ISLAMABAD: Over 20 million children will be covered during a door-to-door vaccination campaign against polio, which is being launched in 97 high-risk districts across the country on Monday (today).
The sub-national polio vaccination campaign will run for five days in Karachi, Quetta and Peshawar blocks followed by a two-day catch-up drive in these areas, while a three-plus-two-day campaign has been planned for other parts of Pakistan, according to Dr Rana Mohammad Safdar, coordinator of the National Emergency Operations Centre for Polio Programme.
So far, six polio cases have been detected in the country this year. They include cases from Karachi, Lahore, Bajaur, Khyber, Hangu and Bannu.
During the special campaign, front-line polio workers will go door to door to ensure that millions of children below the age of five years are administered two drops of vaccine to protect them against the polio virus.
The government has urged parents to ensure immunisation of all children during each and every polio campaign.

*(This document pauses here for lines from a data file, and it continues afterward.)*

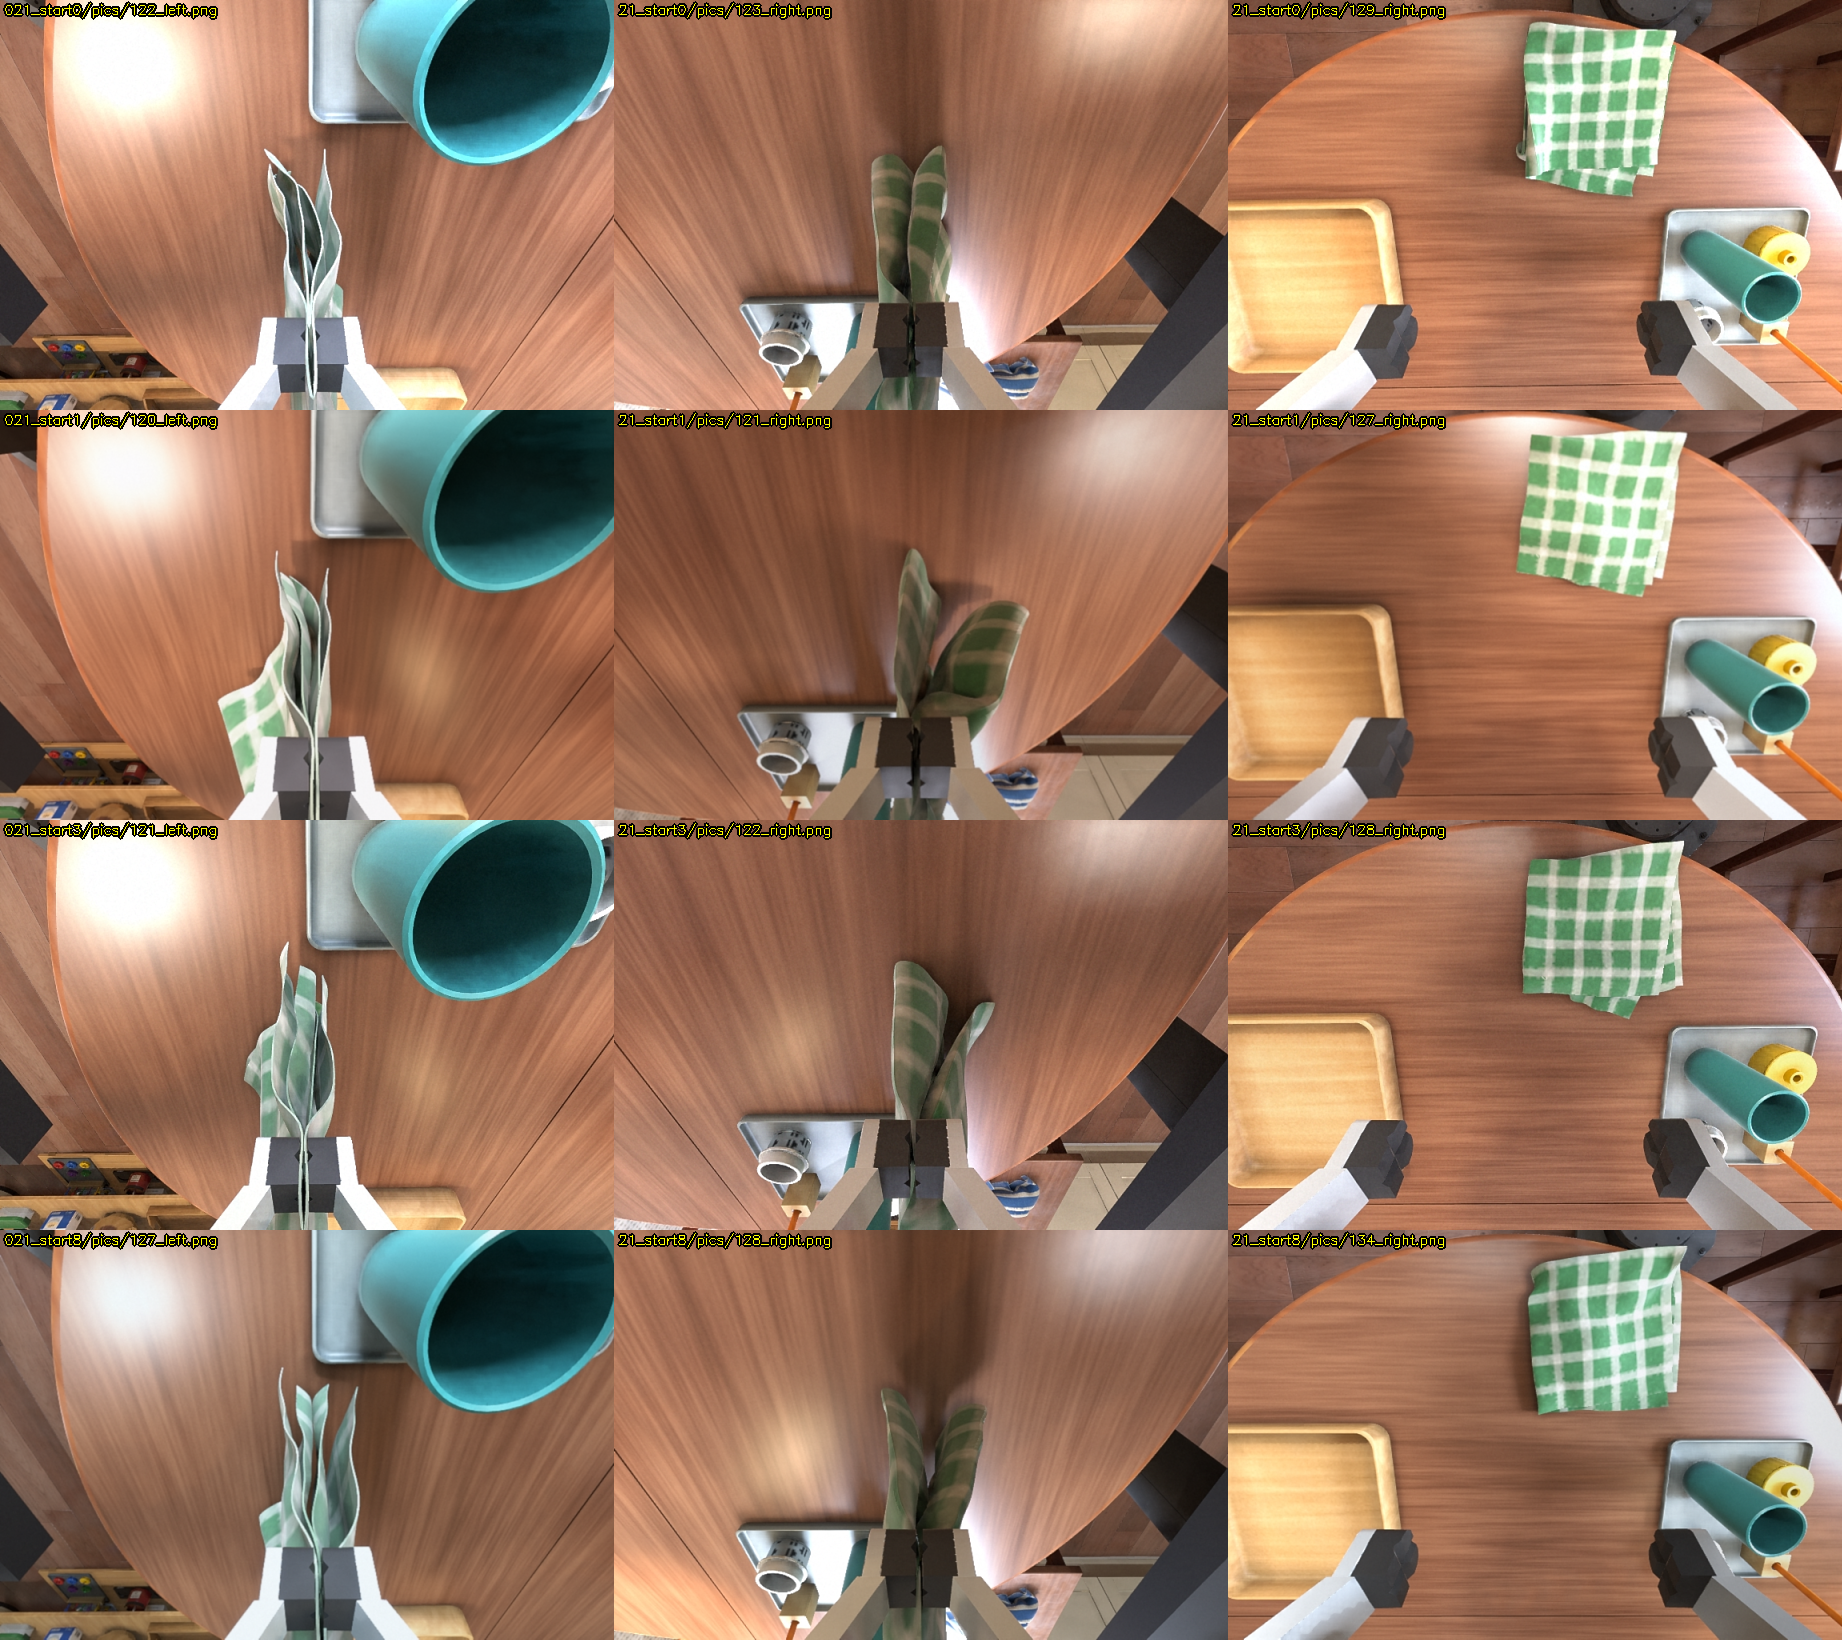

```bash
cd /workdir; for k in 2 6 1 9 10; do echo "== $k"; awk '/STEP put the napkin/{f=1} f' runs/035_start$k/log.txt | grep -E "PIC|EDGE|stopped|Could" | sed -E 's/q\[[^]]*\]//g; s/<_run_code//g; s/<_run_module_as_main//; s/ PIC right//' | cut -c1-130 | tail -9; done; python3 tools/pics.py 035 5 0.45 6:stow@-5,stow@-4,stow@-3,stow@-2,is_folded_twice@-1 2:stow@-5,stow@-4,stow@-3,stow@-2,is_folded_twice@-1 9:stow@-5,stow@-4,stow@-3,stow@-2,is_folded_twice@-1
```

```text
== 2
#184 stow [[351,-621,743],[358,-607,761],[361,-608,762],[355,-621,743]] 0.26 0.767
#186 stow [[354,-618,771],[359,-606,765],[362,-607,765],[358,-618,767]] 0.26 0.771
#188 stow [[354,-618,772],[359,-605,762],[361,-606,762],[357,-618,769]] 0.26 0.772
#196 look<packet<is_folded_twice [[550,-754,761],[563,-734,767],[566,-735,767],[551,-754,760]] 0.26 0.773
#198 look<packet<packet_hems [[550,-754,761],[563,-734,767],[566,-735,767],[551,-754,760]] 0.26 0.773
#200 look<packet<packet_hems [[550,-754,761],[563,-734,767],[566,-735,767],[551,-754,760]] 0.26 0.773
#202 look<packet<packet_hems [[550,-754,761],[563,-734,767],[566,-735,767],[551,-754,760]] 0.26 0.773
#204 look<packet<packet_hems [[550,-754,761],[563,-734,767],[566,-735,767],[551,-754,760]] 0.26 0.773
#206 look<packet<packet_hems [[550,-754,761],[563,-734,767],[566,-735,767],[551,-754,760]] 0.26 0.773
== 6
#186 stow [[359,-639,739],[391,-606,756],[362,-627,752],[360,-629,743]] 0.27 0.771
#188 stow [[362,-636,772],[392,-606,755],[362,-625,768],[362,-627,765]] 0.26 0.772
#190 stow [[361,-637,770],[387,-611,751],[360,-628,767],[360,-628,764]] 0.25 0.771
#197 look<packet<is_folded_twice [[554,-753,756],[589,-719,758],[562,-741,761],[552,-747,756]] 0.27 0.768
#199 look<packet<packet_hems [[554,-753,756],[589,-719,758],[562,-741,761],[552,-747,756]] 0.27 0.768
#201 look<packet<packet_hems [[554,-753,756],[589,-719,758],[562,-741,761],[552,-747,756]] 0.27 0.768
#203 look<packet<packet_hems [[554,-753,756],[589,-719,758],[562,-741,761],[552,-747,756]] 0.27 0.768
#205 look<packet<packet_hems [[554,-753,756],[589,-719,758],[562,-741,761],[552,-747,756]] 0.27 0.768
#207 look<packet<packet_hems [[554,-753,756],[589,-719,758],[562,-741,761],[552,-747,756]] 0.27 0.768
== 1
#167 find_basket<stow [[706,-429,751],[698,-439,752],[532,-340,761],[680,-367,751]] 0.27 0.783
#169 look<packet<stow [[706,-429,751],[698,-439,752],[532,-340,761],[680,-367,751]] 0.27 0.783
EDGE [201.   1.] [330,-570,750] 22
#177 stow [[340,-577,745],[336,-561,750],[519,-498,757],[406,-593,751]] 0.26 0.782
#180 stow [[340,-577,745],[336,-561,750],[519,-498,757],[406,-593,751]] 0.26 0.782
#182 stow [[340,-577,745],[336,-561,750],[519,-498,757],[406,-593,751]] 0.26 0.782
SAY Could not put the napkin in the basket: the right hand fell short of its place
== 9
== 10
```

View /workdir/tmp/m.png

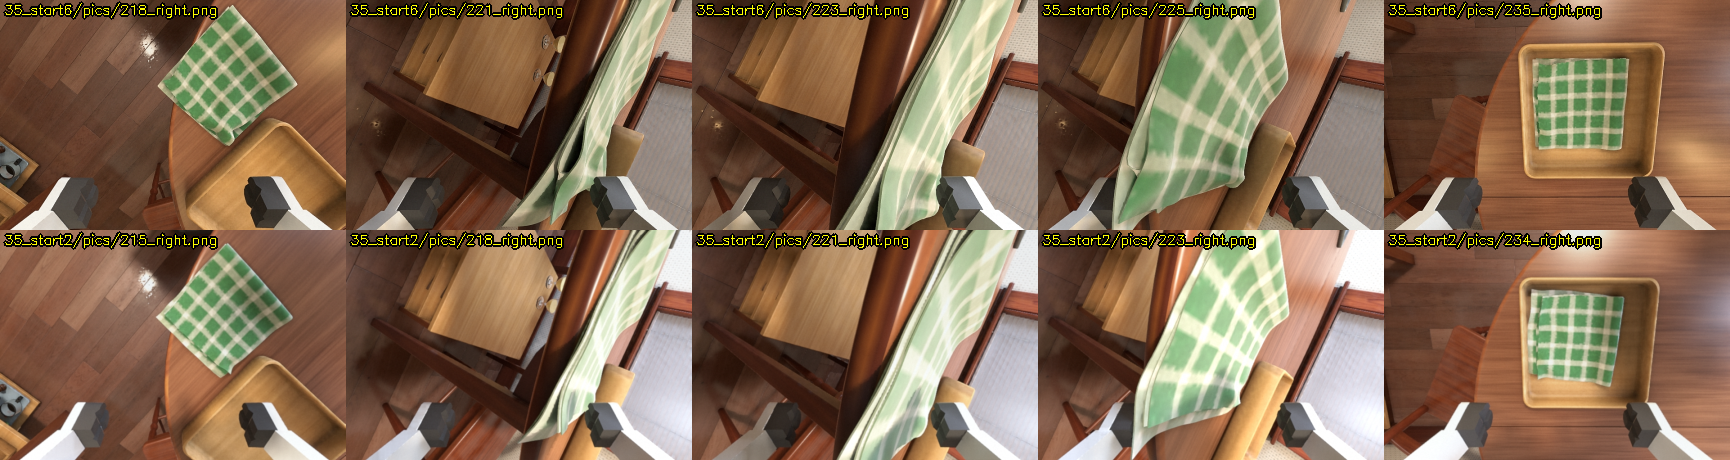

According to a statement of the polio programme, more than 6.6 million children will be vaccinated against the virus in 12 districts of Punjab. A total of 5.59m children will be administrated polio vaccine in 25 districts of Khyber Pakhtunkhwa, including seven tribal districts, during the vaccination drive.
In Sindh, the campaign will run in Karachi and 20 other districts, where over 6.13m children below the age of five years will be administered polio vaccine.
Around 1.77m will be covered in 21 districts of Balochistan during the sub-national polio vaccination campaign.
In Islamabad, 240,000 children living in high risk areas will be administered polio drops during the drive.
“The age limit for vaccination has been enhanced from five years to 10 years in five union councils of Rawalpindi,” said the coordinator of the National Emergency Operations Centre for the Polio Programme.
Dr Safdar urged parents to “cooperate with polio workers and administer their children with anti-polio drops, which will ultimately help save the children from a lifetime of disability”.
He explained that polio virus could paralysed children for their entire life. “There is no cure for polio, but prevention through immunisation can reduce the chances of contracting the virus,” he said. Multiple vaccinations were critical in safeguarding children from the virus, he added.
He also asked religious leaders, civil society and the media to play their due roles in promoting the importance of vaccination.
“The country now has one of the best opportunities to stop transmission of polio virus. It is therefore high time that we all gear up to collectively fight the virus and provide support to our brave front-line workers so that they can reach and vaccinate every single Pakistani child,” said the prime minister’s focal person on polio eradication Babar Bin Atta.
He said there were challenges in way for complete eradication of the virus, but the federal and provincial governments remained firmly committed to defeating the virus forever.
He expressed the hope that all segments of society would come forward to support the programme during the final push against polio.
Polio, a highly infectious disease caused by virus mainly affecting children under the age of 10 years, invades the nervous system and can cause paralysis or even death. While there is no cure for polio, vaccination is the most effective way to protect children from this crippling disease. Repeated immunisation campaigns have helped nearly all countries of the world to become polio free.